De son côté, le président syrien a accepté d’organiser une nouvelle élection présidentielle en Syrie, à condition que le pays soit premièrement « libéré » de l’Etat islamique. Il a ajouté qu’il pourrait se représenter, « si le peuple n’y est pas opposé ».
 
Sergueï Lavrov a également annoncé que les forces russes qui se trouvent actuellement en Syrie étaient prêtes à fournir une couverture aérienne aux forces de l’opposition qui combattent actuellement l’Etat islamique. Il a par exemple affirmé que l’armée syrienne libre (ASL) soutenue par les Etats-Unis et dont l’existence sur le terrain est controversée, faisait partie de cette opposition que la Russie est prête à appuyer. Une première dans le discours russe.
 

La Russie prête à soutenir les groupes d’opposition « rebelles » qui luttent contre l’Etat islamique, s’ils existent…

 
Les Russes ont donc promis de soutenir les groupes d’opposition à condition qu’ils sachent où ils se trouvent. Ce que les Etats-Unis eux-mêmes ont du mal à savoir puisqu’ils viennent d’abandonner leur programme de formation des « rebelles modérés », faute de candidats !
 
Le ministre russe des Affaires étrangères a également rencontré les principales puissances favorables aux groupes d’opposition syriens, à savoir les Etats-Unis, la Turquie, l’Arabie Saoudite et les pays du Golfe Persique.
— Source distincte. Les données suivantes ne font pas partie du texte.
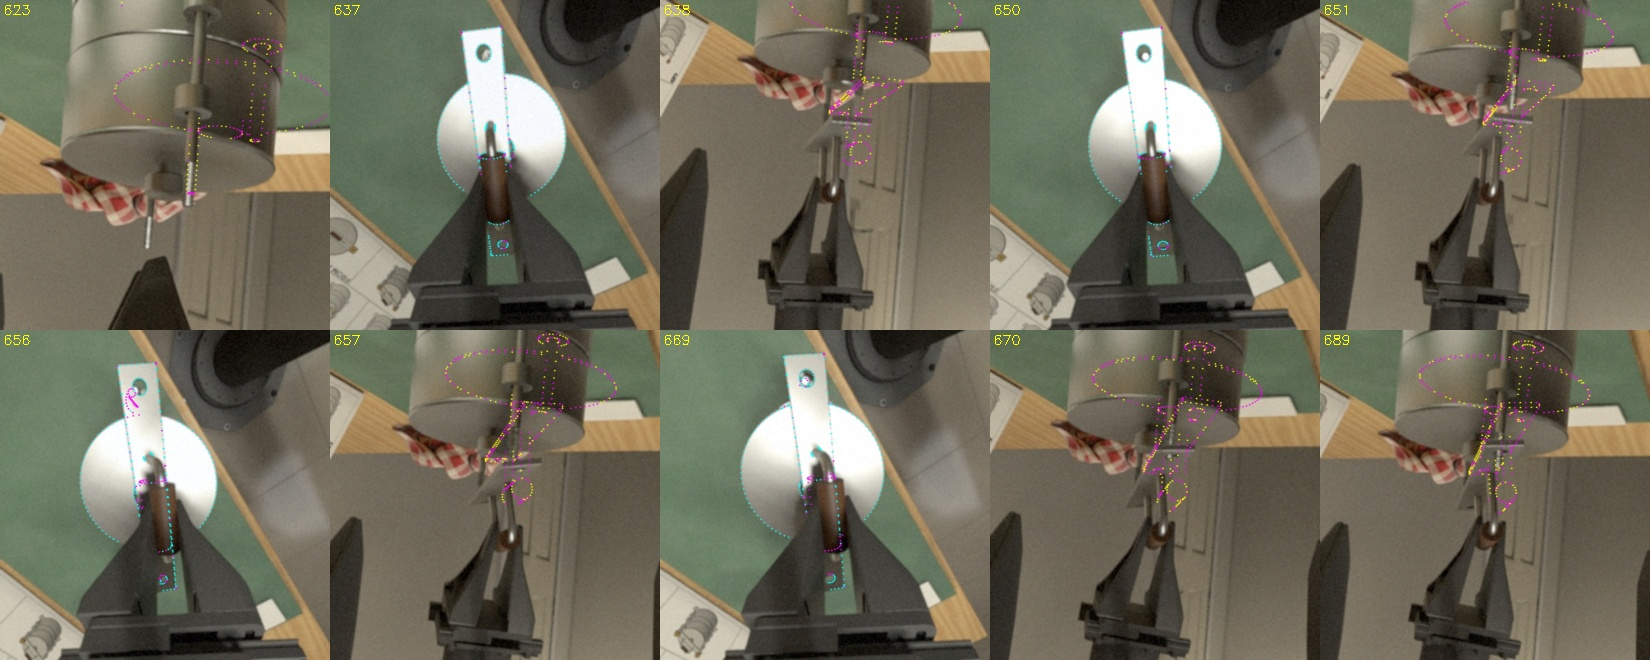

Il a réussi à faire accepter la présence de l’Iran dans les prochaines discussions. L’avenir dira si ces pays sont prêts à encourager la solution politique sans réclamer le départ préalable de Bachar el Assad, et si les groupes d’opposition accepteront de concentrer leurs actions contre l’Etat islamique plutôt que contre l’armée syrienne…
 

L’Irak autorise la Russie à frapper les djihadistes de l’Etat islamique sur son sol

 
Les autorités irakiennes ont par ailleurs donné l’autorisation à la Russie de bombarder les combattants de l’Etat islamique qui fuient les bombardements russes en se réfugiant en Irak.
 
Les chiites irakiens ont chaleureusement accueilli la nouvelle, après avoir dénoncé des bombardements américains qu’ils ont qualifiés de « pas sérieux ».
 
Il y a quelques semaines, les autorités russes s’étaient dites prêtes à bombarder l’Etat islamique en Irak, à condition d’avoir l’autorisation des autorités irakiennes. C’est chose faite.